BOOKS FEED YOUR MIND VII. LIVROS E ESCRITORES QUE ALIMENTAM A MENTE



  Ao acaso, dei por mim a folhear o diário de Vergílio Ferreira, "Conta-Corrente", dos anos 1969 a 1976. Aqui se encontram o homem, o marido, o escritor, o professor, o amigo, o esteta, o filósofo, o observador da política, dos costumes, enfim do seu tempo, sempre num registo íntimo e reflexivo.
  São inúmeras, as entradas que merecem leitura e reflexão. Para hoje, deixo duas, a propósito da escrita.

24 de Agosto de 1973

  "Escrevi na entrevista que gosto apenas de "escrevinhar histórias". Não é exacto: eu não escrevo "histórias". Acho infantil, atrasado, o romance que conta uma "história". Insuportável. Uma "anedota" - não. Deixei de fazê-lo há muito. Um romance impõe à nossa emoção, inteligência, uma situação, um problema, um instante de... numa pulverização da "anedota", a recuperar não bem em narrativa mas em saldo emotivo. Construir histórias que se não possam "narrar". Transpor a "história" imediata para a sua transfiguração. Não a história prosificada mas irrealizada em poesia. Não "contar", mas "presentificar" uma situação. Não separá-la de mim, mas vivenciá-la, através de mim, com o leitor. Assim não me interessa "descrever" seja o que for, nomeadamente as "emoções", mas vivê-las (...)"

7 de Julho de 1976

  "Porque escrevo? Porque é que a parte séria do que sou dificilmente passa para este diário? Escrevo fundamentalmente porque a escrita me realiza, como a outros uma ocupação, mas sobretudo porque a escrita me dá acesso ao mundo do encantamento, do milagre, da verdade mais perfeita da vida. Pessoa dizia que poetava por se sentir responsável, perante os homens, do génio que possuía. Não me sinto responsável perante ninguém. Muito menos pelo génio que não tenho para me sentir. Mas se os outros penetrarem, pelos meus livros, no mundo da transfiguração, não deixei de lhes ser útil. Antes deles, porém, estou eu, a execução da parte melhor de mim, o fixar na palavra o que um instante fulgurou aos meus olhos maravilhados. Escrevo porque só a maravilha é real. O resto é o lixo de que se me compõe quase toda a vida. Mas a beleza e a verdade essencial e a transfiguração maravilhosa do imediato dificilmente passam para este diário. Porque estou aqui  demasiado preso a esse imediato para o milagre acontecer.
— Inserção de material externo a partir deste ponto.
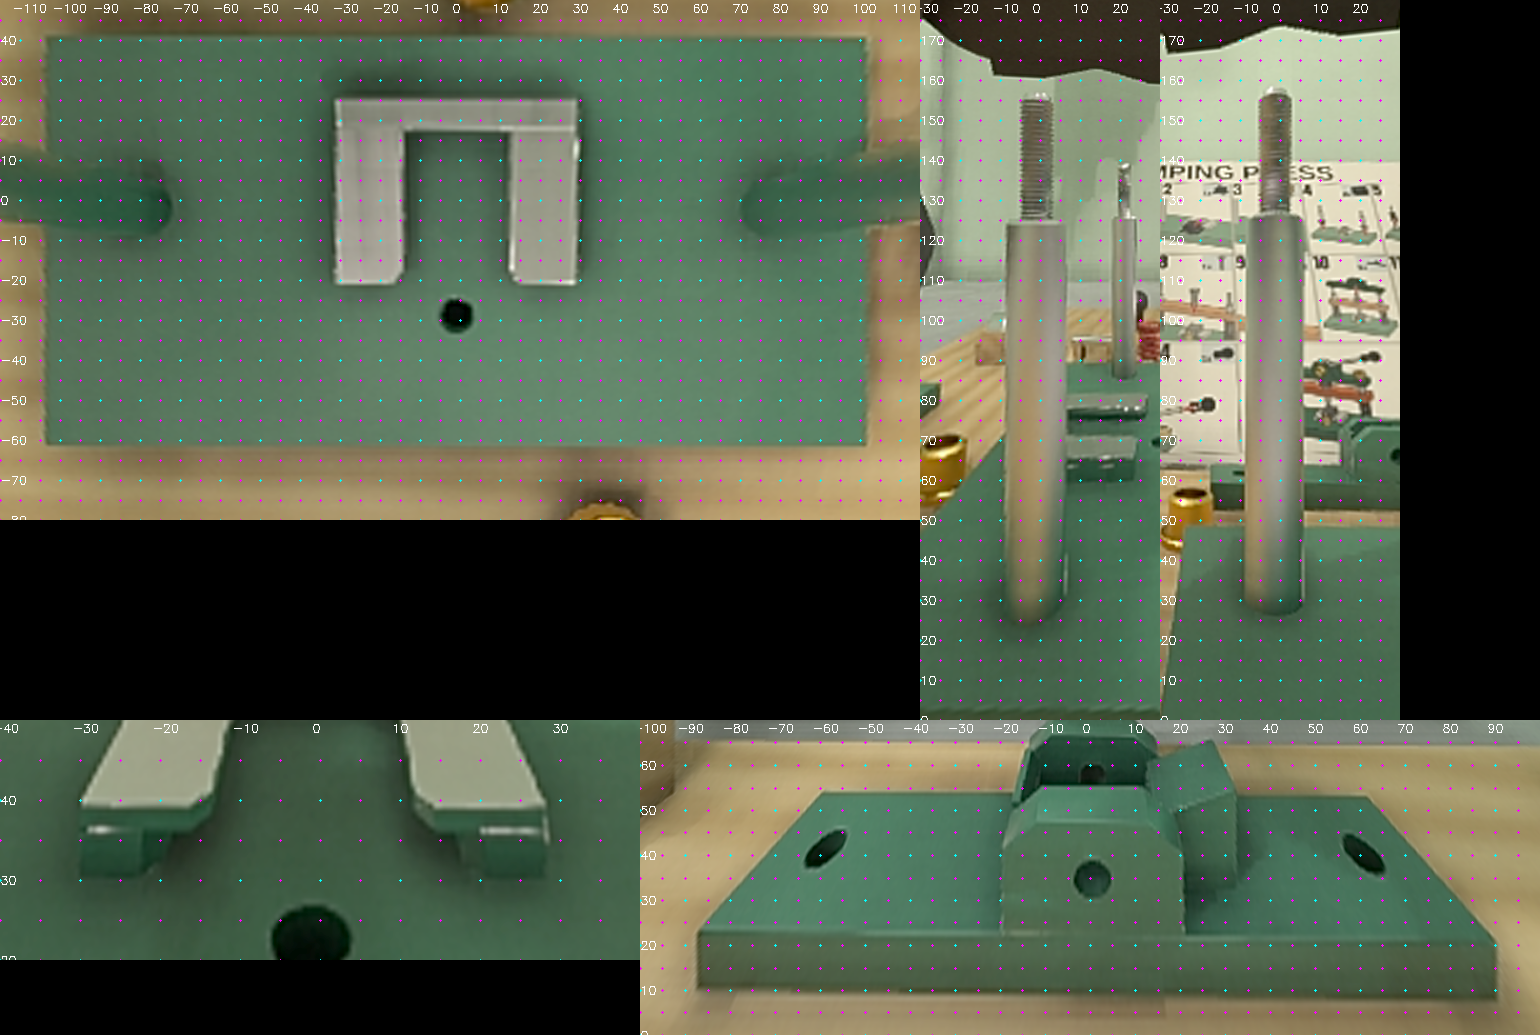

E eu próprio sou indigno dele. Por isso necessito da cortina da "ficção" para me ocultar e a beleza aparecer. Um deus habita no que somos, mas só nos instantes de graça se revela - ou seja, nos revela na divindade que é nossa. Como a certas substâncias, só o despojo de uma enorme massa de desperdício no-la descobre. Somos quase só desperdício. Mas a pequena centelha que fulgura vale as escórias que se recusam."